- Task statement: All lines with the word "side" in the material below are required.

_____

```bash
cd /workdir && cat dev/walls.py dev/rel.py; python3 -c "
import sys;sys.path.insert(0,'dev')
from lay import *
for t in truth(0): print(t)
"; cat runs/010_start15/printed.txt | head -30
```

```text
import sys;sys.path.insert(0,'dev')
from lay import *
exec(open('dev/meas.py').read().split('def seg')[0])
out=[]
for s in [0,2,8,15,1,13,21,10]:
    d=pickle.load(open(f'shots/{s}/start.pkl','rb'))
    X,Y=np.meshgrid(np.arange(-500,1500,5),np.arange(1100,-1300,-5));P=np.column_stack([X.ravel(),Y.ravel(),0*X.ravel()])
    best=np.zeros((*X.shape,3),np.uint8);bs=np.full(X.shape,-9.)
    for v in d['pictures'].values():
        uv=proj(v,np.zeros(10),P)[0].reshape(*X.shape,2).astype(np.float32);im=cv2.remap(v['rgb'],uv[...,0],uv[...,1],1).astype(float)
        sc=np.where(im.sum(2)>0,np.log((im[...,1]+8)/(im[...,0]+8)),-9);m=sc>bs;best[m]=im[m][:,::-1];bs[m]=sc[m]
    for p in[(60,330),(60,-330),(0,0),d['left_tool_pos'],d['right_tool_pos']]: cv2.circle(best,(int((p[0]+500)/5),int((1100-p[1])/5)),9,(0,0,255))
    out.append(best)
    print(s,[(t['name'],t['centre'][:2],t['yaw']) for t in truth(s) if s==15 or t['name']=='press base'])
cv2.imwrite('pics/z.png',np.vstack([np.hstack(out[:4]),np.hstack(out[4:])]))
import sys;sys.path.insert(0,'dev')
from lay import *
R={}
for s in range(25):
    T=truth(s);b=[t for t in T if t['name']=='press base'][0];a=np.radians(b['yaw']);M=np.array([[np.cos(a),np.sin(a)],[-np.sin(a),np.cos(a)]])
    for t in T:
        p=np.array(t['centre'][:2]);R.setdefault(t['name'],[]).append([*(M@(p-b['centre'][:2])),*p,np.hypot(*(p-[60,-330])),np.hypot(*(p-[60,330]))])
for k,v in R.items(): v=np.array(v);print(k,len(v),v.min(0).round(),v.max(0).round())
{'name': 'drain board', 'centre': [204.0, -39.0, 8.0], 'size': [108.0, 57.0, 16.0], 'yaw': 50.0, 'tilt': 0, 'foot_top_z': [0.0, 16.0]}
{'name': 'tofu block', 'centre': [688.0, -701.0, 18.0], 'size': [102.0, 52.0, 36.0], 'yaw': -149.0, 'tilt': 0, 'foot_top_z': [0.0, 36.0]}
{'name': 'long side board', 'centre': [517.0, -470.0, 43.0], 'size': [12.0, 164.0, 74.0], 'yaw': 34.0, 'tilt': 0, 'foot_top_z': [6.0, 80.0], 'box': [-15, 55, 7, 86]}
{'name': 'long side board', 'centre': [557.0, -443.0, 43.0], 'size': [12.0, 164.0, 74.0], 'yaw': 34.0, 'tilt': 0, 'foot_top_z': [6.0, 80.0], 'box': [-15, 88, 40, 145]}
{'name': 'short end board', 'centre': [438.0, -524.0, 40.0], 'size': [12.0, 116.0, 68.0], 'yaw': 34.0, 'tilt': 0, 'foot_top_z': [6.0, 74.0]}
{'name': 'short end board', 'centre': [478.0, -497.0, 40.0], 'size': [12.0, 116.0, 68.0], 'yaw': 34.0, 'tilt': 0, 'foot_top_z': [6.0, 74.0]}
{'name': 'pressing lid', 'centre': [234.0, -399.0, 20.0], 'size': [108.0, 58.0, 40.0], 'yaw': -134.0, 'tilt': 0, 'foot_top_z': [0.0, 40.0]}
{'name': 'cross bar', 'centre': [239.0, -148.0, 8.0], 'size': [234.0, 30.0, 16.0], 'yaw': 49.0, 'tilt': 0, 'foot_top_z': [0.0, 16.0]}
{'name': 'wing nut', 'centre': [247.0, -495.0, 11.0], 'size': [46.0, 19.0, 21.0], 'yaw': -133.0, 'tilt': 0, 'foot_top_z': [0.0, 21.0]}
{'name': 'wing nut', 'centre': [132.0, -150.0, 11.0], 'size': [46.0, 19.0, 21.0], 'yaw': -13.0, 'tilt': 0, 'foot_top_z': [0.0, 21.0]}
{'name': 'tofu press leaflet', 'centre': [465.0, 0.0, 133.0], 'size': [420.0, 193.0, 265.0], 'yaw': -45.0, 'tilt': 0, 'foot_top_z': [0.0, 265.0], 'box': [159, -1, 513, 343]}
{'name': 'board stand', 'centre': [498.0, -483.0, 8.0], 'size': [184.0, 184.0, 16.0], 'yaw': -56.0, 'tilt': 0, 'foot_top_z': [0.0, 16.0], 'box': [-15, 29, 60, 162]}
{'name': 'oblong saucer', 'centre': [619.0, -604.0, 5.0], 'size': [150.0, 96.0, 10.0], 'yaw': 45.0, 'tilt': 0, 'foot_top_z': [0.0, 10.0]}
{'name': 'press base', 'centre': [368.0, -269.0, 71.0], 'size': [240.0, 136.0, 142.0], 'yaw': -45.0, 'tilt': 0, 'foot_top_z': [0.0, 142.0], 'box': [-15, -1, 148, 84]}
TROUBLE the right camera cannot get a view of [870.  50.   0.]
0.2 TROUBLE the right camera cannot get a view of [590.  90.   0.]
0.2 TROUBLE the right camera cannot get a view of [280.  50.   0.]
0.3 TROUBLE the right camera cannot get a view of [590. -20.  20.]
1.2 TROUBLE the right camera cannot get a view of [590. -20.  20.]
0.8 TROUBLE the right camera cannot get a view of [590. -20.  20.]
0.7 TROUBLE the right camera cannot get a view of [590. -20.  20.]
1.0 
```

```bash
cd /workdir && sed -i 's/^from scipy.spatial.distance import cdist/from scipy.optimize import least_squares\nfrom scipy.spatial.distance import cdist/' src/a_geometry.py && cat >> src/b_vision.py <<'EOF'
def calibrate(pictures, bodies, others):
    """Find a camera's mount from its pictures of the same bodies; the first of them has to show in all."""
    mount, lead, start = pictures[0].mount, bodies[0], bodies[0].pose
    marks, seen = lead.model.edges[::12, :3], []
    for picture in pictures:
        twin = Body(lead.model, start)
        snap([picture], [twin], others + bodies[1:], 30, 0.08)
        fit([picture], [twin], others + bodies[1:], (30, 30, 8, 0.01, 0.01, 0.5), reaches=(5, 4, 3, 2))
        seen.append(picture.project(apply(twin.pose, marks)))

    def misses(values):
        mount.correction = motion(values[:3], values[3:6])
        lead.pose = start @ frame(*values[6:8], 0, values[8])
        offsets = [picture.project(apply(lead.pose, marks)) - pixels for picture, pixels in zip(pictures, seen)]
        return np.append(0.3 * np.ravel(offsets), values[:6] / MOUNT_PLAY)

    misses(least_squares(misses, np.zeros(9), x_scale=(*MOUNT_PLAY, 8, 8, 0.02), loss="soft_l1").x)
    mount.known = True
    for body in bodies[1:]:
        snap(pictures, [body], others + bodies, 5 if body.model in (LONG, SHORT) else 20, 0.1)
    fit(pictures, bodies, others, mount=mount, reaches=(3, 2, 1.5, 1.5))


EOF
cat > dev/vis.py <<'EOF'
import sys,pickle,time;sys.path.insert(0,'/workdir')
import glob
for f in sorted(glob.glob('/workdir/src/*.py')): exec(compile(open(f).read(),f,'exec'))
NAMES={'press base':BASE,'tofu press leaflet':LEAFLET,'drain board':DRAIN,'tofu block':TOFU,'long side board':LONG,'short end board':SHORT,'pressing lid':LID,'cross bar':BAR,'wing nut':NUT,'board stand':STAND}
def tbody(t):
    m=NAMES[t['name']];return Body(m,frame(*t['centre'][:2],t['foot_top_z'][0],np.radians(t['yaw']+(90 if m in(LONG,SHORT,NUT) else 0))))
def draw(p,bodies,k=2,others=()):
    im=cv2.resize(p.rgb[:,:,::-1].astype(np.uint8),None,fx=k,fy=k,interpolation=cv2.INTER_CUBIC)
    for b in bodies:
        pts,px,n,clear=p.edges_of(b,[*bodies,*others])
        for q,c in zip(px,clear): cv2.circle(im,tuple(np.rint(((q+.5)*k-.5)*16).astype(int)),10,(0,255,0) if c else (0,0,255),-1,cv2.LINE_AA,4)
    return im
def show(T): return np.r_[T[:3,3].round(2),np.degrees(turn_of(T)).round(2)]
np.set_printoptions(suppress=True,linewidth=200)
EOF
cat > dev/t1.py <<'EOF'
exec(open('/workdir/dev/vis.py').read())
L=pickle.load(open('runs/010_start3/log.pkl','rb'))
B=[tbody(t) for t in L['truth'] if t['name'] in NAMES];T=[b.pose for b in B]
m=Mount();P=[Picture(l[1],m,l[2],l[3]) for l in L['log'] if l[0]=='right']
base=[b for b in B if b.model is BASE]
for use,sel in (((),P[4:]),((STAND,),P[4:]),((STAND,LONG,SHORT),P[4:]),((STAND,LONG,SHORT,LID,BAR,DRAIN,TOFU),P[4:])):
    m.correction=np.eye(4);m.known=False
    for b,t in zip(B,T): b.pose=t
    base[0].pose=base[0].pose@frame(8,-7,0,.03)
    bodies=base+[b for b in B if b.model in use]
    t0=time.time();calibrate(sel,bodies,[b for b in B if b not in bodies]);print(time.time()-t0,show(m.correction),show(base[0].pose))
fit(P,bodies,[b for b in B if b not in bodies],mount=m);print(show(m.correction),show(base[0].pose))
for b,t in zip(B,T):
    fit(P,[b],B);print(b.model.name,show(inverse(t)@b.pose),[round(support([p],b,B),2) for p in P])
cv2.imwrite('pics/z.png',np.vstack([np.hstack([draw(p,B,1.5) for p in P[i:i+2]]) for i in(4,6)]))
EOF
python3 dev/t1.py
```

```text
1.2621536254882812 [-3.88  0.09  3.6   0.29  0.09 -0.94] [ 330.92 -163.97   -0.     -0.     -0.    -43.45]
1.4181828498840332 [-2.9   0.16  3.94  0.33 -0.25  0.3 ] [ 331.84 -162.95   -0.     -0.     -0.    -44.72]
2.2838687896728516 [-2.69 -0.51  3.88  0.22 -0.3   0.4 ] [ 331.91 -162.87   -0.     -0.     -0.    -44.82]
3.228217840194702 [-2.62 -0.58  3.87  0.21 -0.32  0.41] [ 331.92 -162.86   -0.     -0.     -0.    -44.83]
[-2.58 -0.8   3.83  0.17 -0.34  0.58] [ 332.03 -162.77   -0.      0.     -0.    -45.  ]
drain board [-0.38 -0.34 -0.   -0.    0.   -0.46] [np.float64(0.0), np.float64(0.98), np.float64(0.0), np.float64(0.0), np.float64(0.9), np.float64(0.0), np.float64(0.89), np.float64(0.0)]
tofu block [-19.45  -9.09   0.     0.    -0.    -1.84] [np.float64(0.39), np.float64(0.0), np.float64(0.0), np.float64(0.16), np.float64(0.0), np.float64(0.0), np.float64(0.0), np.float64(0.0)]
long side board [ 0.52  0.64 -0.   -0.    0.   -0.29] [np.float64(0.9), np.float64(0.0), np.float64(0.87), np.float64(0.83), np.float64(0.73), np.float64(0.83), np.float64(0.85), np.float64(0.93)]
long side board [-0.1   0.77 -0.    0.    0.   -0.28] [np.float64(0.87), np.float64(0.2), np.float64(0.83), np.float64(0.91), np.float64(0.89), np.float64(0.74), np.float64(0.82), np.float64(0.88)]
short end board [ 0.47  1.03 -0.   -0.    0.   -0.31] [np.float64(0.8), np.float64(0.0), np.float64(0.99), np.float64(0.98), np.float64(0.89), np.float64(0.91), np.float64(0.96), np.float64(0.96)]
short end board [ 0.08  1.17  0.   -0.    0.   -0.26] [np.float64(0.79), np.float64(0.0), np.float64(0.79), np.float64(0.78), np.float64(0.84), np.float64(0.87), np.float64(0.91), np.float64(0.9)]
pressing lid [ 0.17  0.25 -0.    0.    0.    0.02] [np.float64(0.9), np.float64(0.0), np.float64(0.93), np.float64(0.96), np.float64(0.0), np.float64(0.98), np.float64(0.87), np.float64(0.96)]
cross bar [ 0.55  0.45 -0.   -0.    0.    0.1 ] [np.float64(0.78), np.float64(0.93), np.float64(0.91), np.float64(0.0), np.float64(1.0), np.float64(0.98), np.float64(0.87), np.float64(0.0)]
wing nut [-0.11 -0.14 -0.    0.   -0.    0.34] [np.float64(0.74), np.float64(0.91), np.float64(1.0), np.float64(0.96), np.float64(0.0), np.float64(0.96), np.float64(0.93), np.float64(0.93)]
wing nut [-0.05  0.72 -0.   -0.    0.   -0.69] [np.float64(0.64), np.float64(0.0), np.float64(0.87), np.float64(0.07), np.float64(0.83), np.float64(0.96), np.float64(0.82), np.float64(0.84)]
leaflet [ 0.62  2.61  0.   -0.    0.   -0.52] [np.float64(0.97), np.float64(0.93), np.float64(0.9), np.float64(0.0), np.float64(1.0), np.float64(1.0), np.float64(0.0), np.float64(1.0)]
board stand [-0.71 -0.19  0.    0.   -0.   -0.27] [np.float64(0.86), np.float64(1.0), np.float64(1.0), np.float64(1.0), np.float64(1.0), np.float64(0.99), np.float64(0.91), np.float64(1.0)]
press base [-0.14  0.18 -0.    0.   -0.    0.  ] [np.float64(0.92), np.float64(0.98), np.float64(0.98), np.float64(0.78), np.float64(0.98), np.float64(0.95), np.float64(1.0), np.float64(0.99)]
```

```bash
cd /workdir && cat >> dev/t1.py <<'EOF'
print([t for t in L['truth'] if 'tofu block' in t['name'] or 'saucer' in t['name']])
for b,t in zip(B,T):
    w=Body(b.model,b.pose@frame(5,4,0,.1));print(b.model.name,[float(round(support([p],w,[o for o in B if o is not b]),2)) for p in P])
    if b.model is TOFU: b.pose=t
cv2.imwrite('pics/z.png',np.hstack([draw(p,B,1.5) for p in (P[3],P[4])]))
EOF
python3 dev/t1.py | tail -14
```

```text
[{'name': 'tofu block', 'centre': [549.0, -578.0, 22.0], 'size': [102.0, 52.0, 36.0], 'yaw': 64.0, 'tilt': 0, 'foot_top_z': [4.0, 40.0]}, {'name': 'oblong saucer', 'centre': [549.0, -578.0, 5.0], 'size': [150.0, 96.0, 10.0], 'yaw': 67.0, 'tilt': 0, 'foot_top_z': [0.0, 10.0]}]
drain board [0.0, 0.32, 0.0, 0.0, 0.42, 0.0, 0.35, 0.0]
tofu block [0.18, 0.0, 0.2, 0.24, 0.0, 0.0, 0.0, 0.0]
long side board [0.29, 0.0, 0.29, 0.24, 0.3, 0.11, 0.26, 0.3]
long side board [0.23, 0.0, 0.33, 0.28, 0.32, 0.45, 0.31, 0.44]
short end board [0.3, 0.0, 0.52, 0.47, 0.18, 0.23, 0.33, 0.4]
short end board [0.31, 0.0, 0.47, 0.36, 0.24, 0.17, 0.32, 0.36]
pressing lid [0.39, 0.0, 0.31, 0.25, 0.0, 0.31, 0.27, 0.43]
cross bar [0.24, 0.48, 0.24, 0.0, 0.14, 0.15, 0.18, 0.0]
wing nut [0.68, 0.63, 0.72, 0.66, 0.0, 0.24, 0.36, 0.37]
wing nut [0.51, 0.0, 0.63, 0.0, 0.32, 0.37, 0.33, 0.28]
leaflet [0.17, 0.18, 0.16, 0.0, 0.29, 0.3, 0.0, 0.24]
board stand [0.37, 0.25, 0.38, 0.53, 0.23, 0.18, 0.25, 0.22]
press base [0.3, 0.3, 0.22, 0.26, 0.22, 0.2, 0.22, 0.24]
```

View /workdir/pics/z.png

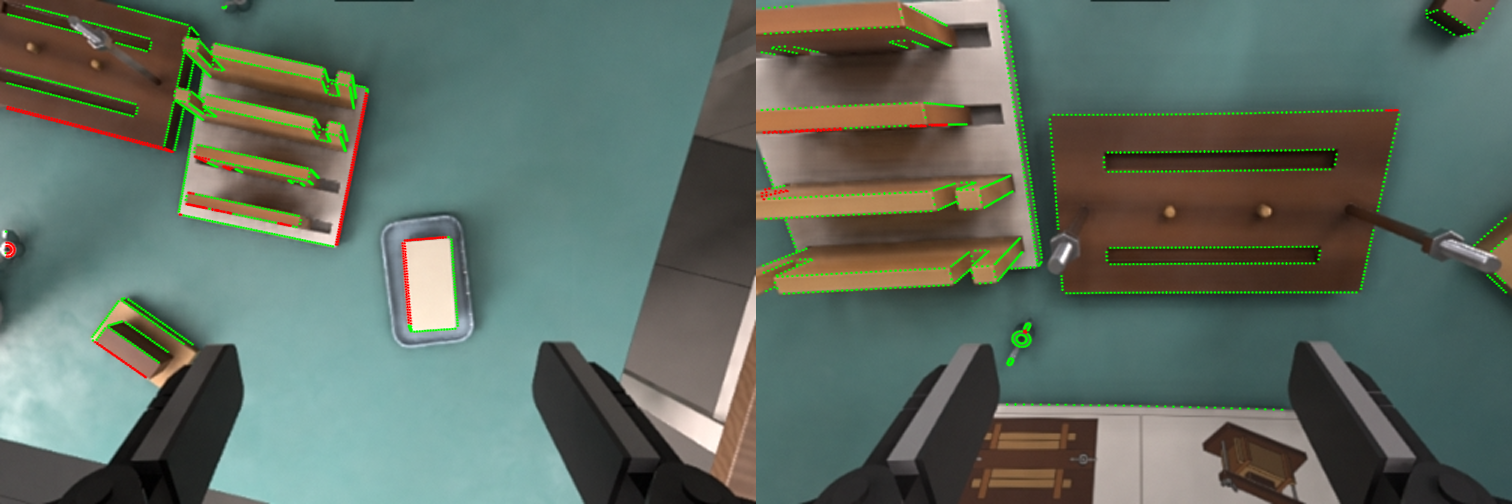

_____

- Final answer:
{'name': 'long side board', 'centre': [517.0, -470.0, 43.0], 'size': [12.0, 164.0, 74.0], 'yaw': 34.0, 'tilt': 0, 'foot_top_z': [6.0, 80.0], 'box': [-15, 55, 7, 86]}
{'name': 'long side board', 'centre': [557.0, -443.0, 43.0], 'size': [12.0, 164.0, 74.0], 'yaw': 34.0, 'tilt': 0, 'foot_top_z': [6.0, 80.0], 'box': [-15, 88, 40, 145]}
NAMES={'press base':BASE,'tofu press leaflet':LEAFLET,'drain board':DRAIN,'tofu block':TOFU,'long side board':LONG,'short end board':SHORT,'pressing lid':LID,'cross bar':BAR,'wing nut':NUT,'board stand':STAND}
long side board [ 0.52  0.64 -0.   -0.    0.   -0.29] [np.float64(0.9), np.float64(0.0), np.float64(0.87), np.float64(0.83), np.float64(0.73), np.float64(0.83), np.float64(0.85), np.float64(0.93)]
long side board [-0.1   0.77 -0.    0.    0.   -0.28] [np.float64(0.87), np.float64(0.2), np.float64(0.83), np.float64(0.91), np.float64(0.89), np.float64(0.74), np.float64(0.82), np.float64(0.88)]
long side board [0.29, 0.0, 0.29, 0.24, 0.3, 0.11, 0.26, 0.3]
long side board [0.23, 0.0, 0.33, 0.28, 0.32, 0.45, 0.31, 0.44]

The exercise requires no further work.